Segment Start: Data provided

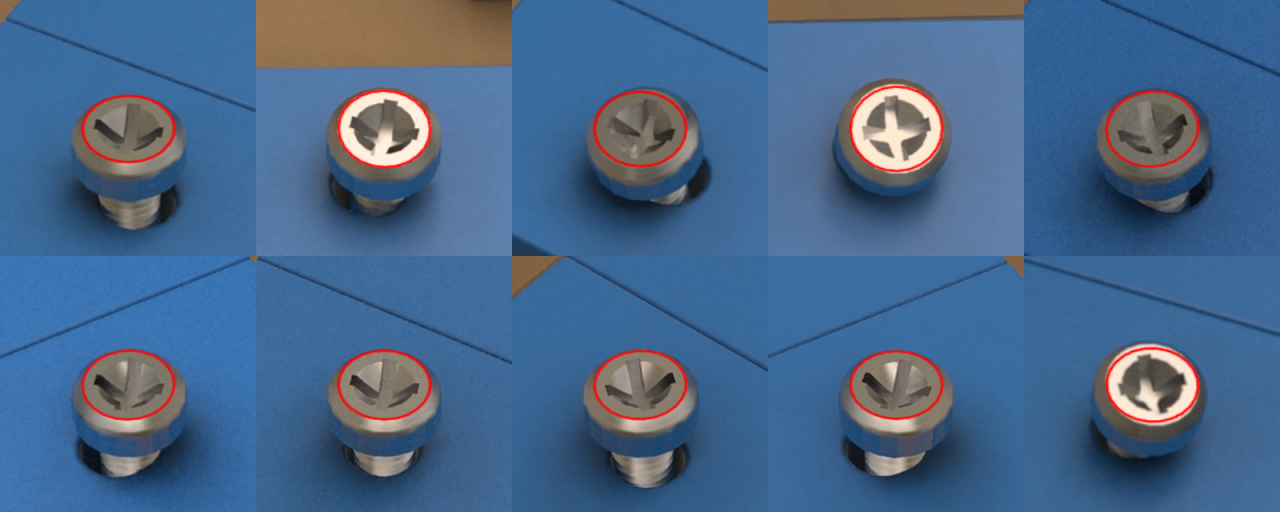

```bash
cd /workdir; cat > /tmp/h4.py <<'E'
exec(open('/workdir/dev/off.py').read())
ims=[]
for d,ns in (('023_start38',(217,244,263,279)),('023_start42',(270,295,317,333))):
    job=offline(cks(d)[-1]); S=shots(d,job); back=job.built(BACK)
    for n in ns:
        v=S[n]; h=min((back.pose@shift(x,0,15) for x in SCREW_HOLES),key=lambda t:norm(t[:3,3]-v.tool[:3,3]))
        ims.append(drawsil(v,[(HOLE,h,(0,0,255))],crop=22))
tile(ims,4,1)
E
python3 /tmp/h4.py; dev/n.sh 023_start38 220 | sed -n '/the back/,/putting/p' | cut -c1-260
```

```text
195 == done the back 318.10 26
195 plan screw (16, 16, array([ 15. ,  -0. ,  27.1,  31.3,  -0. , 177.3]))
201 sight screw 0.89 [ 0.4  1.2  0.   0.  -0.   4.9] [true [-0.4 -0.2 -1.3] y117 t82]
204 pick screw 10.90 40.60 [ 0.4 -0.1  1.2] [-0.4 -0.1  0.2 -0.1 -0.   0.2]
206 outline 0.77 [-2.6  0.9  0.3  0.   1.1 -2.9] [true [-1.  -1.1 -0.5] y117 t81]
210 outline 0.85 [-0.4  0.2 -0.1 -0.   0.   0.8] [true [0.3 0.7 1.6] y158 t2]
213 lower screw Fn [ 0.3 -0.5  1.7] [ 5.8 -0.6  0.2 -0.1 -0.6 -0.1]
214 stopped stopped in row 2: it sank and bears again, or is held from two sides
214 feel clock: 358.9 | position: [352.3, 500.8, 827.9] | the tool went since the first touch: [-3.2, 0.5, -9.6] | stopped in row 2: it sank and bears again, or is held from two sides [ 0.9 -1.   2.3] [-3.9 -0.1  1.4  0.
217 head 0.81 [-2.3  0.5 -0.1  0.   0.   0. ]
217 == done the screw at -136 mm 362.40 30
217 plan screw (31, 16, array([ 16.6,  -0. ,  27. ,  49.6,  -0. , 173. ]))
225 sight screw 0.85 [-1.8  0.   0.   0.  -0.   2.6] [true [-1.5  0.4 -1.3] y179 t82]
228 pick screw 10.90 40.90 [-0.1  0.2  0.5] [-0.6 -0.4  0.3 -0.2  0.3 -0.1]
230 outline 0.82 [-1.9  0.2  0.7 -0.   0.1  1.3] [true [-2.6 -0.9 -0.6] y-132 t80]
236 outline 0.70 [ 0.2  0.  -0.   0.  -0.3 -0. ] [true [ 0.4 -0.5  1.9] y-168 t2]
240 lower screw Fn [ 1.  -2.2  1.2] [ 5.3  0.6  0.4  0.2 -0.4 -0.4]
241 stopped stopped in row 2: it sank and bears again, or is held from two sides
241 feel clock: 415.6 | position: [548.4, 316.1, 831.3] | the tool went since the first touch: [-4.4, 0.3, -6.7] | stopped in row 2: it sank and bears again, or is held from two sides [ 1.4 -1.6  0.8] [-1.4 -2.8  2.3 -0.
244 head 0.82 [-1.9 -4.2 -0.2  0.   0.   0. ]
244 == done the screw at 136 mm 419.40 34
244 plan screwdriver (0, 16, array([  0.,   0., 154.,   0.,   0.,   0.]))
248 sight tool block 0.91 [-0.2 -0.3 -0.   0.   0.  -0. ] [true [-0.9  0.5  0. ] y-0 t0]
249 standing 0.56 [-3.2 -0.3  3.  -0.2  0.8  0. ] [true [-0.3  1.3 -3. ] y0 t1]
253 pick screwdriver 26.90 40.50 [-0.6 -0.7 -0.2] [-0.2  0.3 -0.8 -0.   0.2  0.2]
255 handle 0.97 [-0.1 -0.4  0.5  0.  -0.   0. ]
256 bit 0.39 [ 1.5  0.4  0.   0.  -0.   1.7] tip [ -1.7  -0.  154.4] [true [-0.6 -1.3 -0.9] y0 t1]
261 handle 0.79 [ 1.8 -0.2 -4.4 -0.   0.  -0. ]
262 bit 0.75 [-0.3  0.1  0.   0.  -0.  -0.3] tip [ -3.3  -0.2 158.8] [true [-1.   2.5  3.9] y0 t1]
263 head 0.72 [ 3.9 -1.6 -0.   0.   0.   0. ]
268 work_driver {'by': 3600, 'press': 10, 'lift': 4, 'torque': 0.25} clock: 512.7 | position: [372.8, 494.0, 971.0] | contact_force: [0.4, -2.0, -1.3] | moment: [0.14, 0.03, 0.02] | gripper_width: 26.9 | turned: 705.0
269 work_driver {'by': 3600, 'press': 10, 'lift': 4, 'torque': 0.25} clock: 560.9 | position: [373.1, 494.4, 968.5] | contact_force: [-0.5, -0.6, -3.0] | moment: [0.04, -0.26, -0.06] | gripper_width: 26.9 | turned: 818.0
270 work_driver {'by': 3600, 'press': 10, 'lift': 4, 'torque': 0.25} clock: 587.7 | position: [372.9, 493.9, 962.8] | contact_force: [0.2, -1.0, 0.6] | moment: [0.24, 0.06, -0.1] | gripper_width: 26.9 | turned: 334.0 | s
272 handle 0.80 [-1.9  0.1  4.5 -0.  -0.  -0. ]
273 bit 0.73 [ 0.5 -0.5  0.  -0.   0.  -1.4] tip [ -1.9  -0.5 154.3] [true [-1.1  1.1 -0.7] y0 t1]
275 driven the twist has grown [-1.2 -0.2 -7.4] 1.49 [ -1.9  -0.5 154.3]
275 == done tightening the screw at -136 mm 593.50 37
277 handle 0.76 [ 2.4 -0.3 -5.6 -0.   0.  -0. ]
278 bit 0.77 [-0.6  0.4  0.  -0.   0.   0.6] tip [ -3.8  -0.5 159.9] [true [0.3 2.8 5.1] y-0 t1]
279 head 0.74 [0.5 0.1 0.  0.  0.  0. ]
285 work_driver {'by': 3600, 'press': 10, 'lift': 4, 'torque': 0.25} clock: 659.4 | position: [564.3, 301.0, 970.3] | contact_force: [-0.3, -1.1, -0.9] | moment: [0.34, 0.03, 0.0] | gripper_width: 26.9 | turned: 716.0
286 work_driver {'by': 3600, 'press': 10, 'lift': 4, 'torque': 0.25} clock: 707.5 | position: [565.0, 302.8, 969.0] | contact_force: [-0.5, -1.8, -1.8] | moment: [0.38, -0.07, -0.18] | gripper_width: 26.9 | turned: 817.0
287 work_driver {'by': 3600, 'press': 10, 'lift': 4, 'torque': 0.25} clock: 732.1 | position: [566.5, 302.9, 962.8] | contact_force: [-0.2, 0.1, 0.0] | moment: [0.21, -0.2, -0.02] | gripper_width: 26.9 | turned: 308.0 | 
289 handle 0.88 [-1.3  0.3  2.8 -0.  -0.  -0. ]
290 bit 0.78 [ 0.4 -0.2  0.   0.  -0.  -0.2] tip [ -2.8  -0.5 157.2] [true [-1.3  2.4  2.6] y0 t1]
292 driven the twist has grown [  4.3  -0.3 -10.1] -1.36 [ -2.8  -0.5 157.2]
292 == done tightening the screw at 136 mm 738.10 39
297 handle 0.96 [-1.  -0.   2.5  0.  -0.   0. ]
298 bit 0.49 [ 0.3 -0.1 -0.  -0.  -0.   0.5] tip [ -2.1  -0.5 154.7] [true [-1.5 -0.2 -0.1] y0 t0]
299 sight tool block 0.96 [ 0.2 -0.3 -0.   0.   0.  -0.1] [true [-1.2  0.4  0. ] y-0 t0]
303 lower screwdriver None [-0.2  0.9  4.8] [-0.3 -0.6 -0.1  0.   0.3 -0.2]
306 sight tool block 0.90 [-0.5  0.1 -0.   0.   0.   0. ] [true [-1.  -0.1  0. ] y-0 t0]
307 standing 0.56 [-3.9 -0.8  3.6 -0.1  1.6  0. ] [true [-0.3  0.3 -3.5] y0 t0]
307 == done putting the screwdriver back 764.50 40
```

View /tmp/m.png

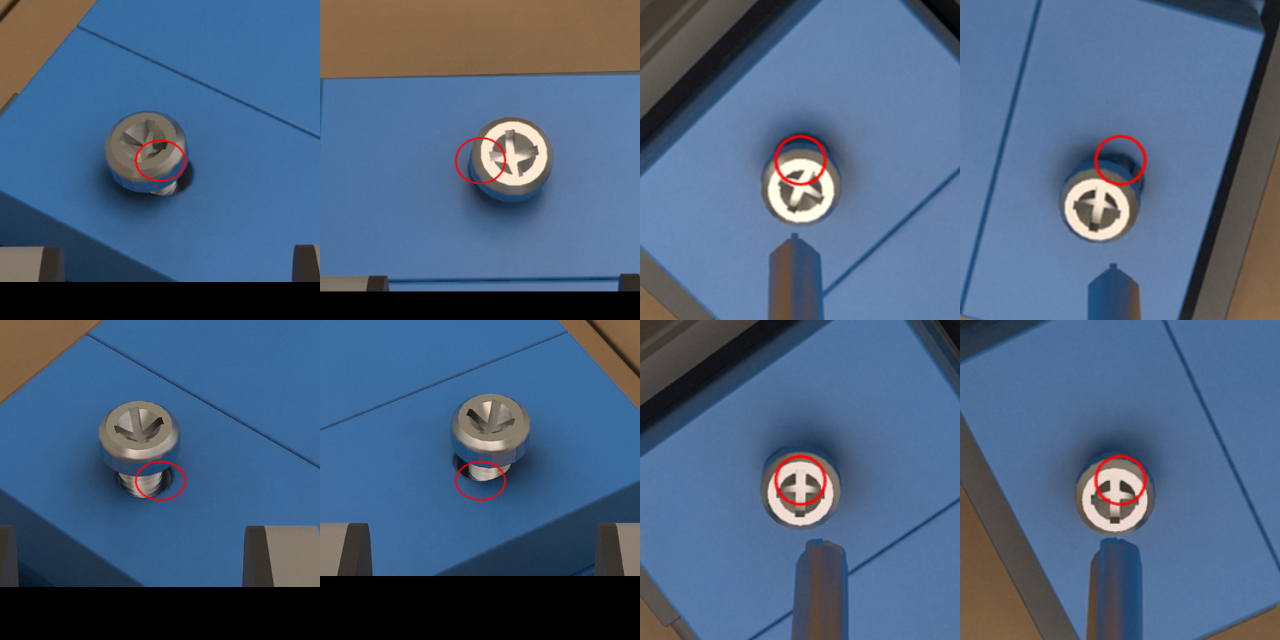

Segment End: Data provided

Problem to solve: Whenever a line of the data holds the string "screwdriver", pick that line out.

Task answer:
244 plan screwdriver (0, 16, array([  0.,   0., 154.,   0.,   0.,   0.]))
253 pick screwdriver 26.90 40.50 [-0.6 -0.7 -0.2] [-0.2  0.3 -0.8 -0.   0.2  0.2]
303 lower screwdriver None [-0.2  0.9  4.8] [-0.3 -0.6 -0.1  0.   0.3 -0.2]
307 == done putting the screwdriver back 764.50 40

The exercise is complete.